En su The Spirit of Chinese Politics (Harvard University Press, 1992, p.6), Lucian Pye hace una fundada definición de lo que es la crisis del poder al aseverar lo siguiente: cuando el desarrollo de los procesos sociales debilita o mina ``las bases culturales y psicológicas de la legitimidad del poder'' estamos ante el grave fenómeno de la crisis del poder. Por múltiples motivos, expresados concretamente como incertidumbres o dudas en torno a los apuntalamientos morales y legales de la autoridad, en México podemos seriamente preguntarnos si hemos entrado en el tobogán de una crisis de poder que, en su caso, podría llevarnos a metas ubicadas entre la violencia fascista a la manera de lo que fue el gorilato argentino, la satrapía pinochetista o la eclosión autoritaria del fujimorato peruano, o bien en el otro extremo, a una democracia fundada en el sufragio efectivo, esto sin olvidar el golpe huertista de la Decena Trágica.
La raíz en nuestra posible crisis de la legitimidad del poder podría colocarse con toda precisión en 1988, cuando la Cámara de Diputados en su papel de calificadora de las elecciones para Presidente de la República, desafortunadamente encubrió el fraude subyacente y otorgó el triunfo a Carlos Salinas de Gortari y no a Cuauhtémoc Cárdenas, quién limpiamente ganó en los comicios; fraude iniciado con la célebre caída del sistema al computarse los resultados del acto electoral.

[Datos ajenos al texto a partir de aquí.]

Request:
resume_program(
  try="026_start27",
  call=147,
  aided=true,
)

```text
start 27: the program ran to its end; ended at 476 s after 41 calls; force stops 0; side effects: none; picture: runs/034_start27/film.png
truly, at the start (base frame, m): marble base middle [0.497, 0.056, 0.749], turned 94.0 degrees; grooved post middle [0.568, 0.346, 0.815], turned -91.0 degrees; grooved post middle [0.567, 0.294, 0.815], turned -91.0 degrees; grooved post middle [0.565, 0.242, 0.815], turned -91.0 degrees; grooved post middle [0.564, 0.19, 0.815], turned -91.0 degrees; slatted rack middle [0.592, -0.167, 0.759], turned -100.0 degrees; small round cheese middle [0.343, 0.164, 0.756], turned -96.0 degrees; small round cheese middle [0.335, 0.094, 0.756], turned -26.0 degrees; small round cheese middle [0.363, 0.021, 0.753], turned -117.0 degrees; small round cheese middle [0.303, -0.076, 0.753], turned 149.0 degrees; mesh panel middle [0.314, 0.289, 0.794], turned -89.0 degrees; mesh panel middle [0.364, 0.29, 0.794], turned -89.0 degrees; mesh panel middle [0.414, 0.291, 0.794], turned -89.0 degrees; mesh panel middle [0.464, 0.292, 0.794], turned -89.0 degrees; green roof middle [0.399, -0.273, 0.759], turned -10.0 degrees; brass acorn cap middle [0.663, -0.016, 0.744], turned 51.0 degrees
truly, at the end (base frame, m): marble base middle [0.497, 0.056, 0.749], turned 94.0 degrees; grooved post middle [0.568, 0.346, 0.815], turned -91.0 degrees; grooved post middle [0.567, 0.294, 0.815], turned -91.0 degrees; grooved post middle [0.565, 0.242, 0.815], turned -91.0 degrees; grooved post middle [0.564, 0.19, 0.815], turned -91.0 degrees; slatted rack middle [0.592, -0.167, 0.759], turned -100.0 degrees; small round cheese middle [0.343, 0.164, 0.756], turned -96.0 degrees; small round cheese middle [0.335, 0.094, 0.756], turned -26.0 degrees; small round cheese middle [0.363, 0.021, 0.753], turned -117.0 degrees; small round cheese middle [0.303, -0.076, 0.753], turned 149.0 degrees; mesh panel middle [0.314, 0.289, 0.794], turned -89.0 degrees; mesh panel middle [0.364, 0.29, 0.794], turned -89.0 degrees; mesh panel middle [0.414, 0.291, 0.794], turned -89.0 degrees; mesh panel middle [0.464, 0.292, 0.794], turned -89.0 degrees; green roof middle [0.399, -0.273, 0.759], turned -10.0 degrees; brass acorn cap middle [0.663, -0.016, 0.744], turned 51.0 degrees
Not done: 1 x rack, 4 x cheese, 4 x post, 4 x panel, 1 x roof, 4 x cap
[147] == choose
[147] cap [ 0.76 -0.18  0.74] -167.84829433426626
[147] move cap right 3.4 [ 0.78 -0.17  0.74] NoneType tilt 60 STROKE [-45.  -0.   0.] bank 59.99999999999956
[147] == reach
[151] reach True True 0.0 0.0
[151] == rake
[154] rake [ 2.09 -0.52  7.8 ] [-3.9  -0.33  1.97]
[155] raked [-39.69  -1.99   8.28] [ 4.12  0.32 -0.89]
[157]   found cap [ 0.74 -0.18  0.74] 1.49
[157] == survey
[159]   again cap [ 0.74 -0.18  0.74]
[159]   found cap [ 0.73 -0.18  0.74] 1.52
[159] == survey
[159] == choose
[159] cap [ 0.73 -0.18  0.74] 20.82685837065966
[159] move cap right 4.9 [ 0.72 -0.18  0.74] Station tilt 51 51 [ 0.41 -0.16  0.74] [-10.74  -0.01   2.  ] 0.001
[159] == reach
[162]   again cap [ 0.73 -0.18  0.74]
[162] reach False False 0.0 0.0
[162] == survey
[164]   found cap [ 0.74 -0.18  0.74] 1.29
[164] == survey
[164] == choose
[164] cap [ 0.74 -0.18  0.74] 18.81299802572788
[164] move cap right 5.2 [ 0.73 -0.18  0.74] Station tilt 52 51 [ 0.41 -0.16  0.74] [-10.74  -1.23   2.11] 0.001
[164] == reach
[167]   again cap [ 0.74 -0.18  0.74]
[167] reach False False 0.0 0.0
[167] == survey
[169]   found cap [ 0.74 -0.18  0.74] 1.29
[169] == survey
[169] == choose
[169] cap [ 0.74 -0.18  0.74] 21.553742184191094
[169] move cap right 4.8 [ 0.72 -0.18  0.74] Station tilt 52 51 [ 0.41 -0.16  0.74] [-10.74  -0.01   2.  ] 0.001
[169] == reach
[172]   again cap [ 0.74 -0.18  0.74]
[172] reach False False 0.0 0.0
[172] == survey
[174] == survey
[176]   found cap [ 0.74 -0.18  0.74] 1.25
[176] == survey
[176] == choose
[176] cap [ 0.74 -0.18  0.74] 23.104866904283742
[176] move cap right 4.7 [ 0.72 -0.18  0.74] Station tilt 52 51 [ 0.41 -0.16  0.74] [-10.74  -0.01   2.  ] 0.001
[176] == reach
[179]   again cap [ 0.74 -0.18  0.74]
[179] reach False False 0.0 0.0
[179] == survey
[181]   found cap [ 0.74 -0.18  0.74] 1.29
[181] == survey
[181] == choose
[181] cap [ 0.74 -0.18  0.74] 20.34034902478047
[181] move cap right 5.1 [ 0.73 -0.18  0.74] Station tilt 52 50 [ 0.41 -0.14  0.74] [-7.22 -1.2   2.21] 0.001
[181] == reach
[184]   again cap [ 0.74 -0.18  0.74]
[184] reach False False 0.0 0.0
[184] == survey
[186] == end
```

¿Qué significado político representó aquel triste escenario del anochecer y el amanecer entre el 8 y el 9 de septiembre? Cuauhtémoc Cárdenas simbolizaba en esa lucha lo mismo que hasta la fecha simboliza como futuro gobernador del Distrito Federal, a saber: los ideales de la revolución mexicana convocada por Madero en 1910, y concluida cuando el Constituyente de Querétaro sancionó el texto original de la Carta de 1917; pero no sólo Cárdenas era y es digno abanderado de esos ideales, sino también de su cumplimiento por estar contenidos en los supremos mandatos constitucionales. Igual que Lázaro Cárdenas rompió con el presidencialismo autoritario y militarista del régimen Obregón-Calles, a fin de reubicar a la República en el espíritu y el orden legítimo y legal, Cuauhtémoc Cárdenas en aquella batalla de 1988 connotaba el ocaso del presidencialismo civilista que ha reinado en México durante los últimos 50 años. Por el contrario, Carlos Salinas de Gortari desató a los jinetes del apocalipsis contrarrevolucionarios, buscó poner punto final a las grandes conquistas del pueblo, y cultivó el llamado espíritu de Houston, es decir, la liquidación de la cultura nacionalista y libertaria configurada como proyecto básico del Estado, con la importación de la ideología neoliberal aprobada y dirigida desde la Casa Blanca. Resultaría el TLC la máxima cristalización del sexenio salinista. Todo se echó en reversa. Las privatizaciones despojaron al Estado del patrimonio que le confió la nación; en el campo, los ejidatarios y parvifundistas fueron entregados a la voracidad empresarial; y el crecimiento del país se contempló como la maquilación de sus recursos, en lugar de fortalecer el mercado nacional y repartir equitativamente los ingresos. Pronto desvaneceríase nuestra ilusa entrada al primer mundo, pues los zapatistas chiapanecos desnudaron la verdad y nuestra secular pobreza; al fin cayó de las manos ciudadanas el Espejo de Amarilis con que las habían hipnotizado.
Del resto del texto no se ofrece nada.